The good news is that it’s usually easy to identify the closet indexers. Bill Bernstein, a financial advisor, wrote a great primer on factor analysis a number of years ago–“Roll Your Own”–and the basic lesson still resonates. Regressing a fund’s returns against a set of plain-vanilla benchmarks reveals what’s driving the results. Not surprisingly, this type of quantitative investigation tends to unmask the rascals trying to overcharge and oversell simple beta blends. The message is that you should “Roll Your Own” before you leap into the latest new new thing.
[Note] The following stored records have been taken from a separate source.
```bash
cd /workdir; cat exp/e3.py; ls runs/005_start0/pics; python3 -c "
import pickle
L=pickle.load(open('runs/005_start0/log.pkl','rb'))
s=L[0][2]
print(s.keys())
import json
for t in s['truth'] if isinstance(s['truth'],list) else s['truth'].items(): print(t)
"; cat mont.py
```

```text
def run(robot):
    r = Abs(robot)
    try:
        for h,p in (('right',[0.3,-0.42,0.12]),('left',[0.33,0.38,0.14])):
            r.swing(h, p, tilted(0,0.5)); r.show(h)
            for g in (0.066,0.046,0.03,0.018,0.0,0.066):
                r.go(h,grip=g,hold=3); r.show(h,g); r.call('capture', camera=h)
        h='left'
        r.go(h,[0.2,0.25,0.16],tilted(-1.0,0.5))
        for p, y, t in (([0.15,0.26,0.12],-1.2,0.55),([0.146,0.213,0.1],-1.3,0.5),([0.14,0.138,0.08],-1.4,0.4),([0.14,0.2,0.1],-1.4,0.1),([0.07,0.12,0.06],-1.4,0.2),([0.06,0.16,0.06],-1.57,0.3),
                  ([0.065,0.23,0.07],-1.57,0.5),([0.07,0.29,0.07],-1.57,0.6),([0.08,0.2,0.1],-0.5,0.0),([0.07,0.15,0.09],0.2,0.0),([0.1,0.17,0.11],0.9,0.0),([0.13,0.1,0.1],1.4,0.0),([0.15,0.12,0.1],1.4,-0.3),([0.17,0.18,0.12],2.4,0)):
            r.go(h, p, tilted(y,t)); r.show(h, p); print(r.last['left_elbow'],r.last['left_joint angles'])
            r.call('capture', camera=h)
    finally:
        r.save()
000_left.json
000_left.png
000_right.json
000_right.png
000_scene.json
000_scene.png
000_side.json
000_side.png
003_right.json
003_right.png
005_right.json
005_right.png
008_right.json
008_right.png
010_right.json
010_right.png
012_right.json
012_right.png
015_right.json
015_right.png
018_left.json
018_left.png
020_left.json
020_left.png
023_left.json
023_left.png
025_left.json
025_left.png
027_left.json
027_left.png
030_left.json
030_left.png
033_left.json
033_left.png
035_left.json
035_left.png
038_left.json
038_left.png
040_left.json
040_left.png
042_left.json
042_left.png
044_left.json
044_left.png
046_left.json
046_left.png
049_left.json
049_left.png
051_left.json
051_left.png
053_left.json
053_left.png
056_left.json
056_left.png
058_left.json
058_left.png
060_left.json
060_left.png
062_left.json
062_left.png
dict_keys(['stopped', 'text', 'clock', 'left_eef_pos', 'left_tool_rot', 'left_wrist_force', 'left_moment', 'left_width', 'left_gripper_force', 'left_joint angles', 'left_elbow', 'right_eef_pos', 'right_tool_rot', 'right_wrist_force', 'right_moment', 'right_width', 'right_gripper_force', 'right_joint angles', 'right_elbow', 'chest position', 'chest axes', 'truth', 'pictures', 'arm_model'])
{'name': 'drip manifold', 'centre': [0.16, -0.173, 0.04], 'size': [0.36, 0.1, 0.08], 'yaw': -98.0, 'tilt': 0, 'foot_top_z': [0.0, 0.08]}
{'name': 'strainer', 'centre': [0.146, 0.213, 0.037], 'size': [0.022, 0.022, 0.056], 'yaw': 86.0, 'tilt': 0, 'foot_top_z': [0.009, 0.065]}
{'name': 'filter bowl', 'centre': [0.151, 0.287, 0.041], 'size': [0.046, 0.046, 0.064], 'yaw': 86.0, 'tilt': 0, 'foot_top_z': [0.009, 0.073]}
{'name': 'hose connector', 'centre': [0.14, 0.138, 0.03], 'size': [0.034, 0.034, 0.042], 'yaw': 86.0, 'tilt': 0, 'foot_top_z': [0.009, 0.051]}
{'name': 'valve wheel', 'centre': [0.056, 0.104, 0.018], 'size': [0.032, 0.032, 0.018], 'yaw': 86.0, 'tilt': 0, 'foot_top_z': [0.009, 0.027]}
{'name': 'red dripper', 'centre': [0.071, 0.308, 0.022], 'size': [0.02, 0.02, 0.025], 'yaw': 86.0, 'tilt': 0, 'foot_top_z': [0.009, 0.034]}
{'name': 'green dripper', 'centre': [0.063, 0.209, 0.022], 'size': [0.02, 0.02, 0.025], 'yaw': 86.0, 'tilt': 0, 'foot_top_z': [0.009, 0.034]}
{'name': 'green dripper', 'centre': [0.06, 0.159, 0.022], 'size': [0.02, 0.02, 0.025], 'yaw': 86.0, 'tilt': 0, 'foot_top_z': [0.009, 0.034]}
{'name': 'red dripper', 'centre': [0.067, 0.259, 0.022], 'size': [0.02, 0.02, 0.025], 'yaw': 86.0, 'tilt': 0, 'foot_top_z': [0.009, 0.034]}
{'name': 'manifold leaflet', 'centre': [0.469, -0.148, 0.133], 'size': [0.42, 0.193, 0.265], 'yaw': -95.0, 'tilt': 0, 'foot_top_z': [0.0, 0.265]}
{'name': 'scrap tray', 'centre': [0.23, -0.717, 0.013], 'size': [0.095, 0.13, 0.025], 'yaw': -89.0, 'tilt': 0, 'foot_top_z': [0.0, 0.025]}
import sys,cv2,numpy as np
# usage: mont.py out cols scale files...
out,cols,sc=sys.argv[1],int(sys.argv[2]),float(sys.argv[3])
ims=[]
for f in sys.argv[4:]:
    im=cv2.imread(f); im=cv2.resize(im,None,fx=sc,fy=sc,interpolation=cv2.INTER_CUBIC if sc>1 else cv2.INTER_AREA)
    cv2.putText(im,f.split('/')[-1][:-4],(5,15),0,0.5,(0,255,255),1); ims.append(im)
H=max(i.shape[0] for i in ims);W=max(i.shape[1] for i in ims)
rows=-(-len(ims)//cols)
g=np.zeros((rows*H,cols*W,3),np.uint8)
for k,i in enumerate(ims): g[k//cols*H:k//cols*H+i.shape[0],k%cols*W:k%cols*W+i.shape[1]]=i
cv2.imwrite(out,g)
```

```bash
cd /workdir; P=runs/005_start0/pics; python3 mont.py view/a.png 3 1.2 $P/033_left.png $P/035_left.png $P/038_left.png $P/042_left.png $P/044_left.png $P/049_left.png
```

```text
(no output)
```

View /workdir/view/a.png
Recognizing the financial industry’s habits on this front raises two key issues for investors (individuals as well as institutions) when surveying the landscape of ETFs and mutual funds and investment strategies generally:
Look under the hood. If you’re intent on buying a fund that moves beyond a simple strategy of running a market-value-weighted portfolio–i.e., standard betas–make sure that you understand what you’re buying and why you’re buying it. In the case of an equal-weighted S&P 500 fund, the contrast with the standard S&P 500 strategy is transparent. But that’s not always the case with some “innovative” strategies. By combining a variety of factor tilts with a form of rebalancing, it’s easy to create the appearance of an innovation that’s really just an old idea with a new marketing spin. Nonetheless, if you’re going to pay more for R&R, which is almost always the case, you should be clear on why you’ve made this choice. Sometimes, perhaps most of the time, the R&R under scrutiny isn’t worth the higher fee because a) you can replicate the strategy less expensively with a mix of standard betas; or b) the underlying R&R strategy is flawed in some way. As a quick, albeit ridiculous and extreme example, there’d be no point in paying 100 basis points for a strategy that holds the smallest 25% of S&P 500 companies. You’d be better off with one of the standard small-cap or mid-cap ETFs that do something comparable and charge far less for the service.
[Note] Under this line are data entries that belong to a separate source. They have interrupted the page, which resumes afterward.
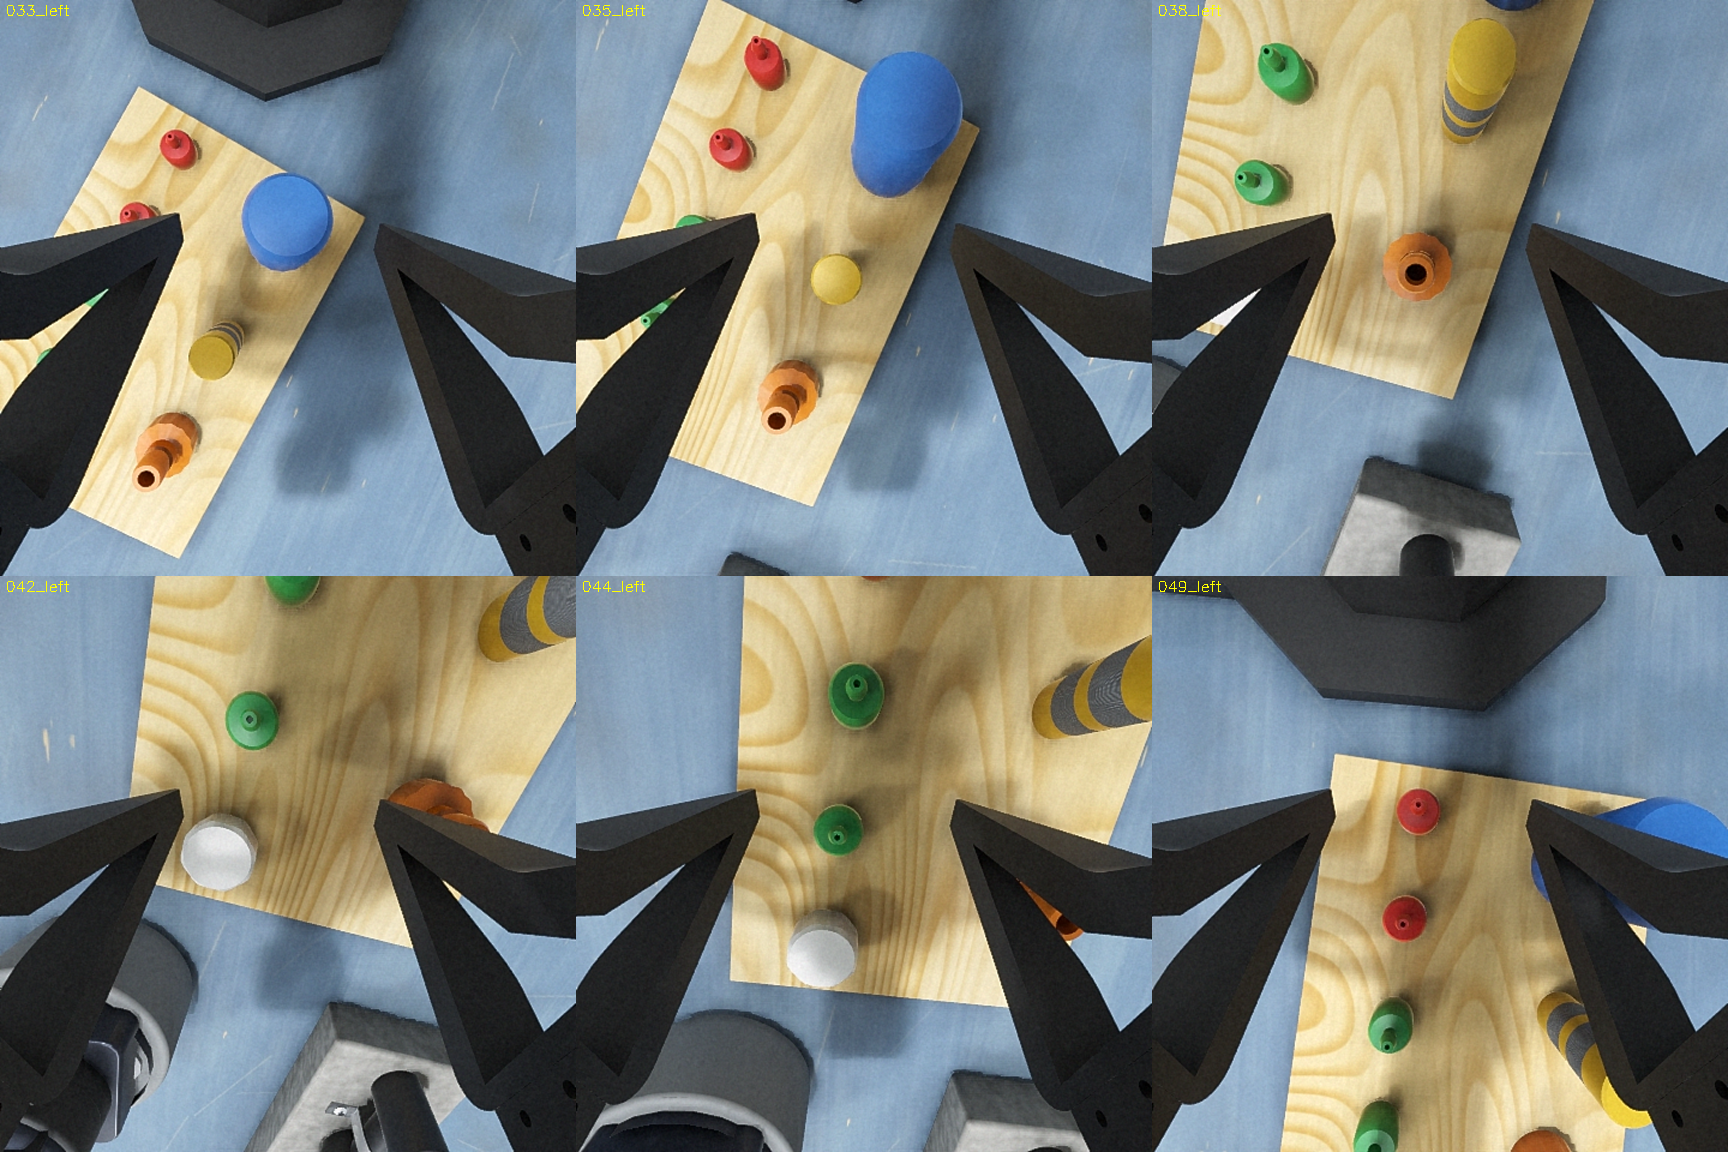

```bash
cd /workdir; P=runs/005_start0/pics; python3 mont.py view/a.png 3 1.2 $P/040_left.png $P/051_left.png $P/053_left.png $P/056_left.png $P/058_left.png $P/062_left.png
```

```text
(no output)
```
Can you do it yourself? Quite a lot of R&R is simply blending a mix of well-known factor tilts and marrying it to a rebalancing strategy. There’s nothing wrong with that. In fact, it’s the bread and butter of enlightened investing generally. The question is whether you should do the mixing yourself? The answer varies, depending on the investor, the strategy and the extra fee you’ll pay if someone else is running the show. No one should underestimate the value of hiring a financial advisor to manage your portfolio, or holding an intelligently designed ETF that seeks to add value over a plain-vanilla index fund or tap into a beta that’s hard to manage by yourself. But the details matter and so it’s crucial to think through why you should outsource the investment process.
The bottom line is that quite a lot of what appears to be a good deal in the exploding list of “enlightened” strategies in the land of ETFs and mutual funds is just an excus to charge more for something that can be accessed less expensively and more efficiently through other means. There are exceptions, of course, and those exceptions are worth every additional penny charged. Unfortunately, finding the exceptions takes work. Par for the course in a world that’s overflowing with high-priced mediocrity that’s masquerading as creative and pioneering portfolio design.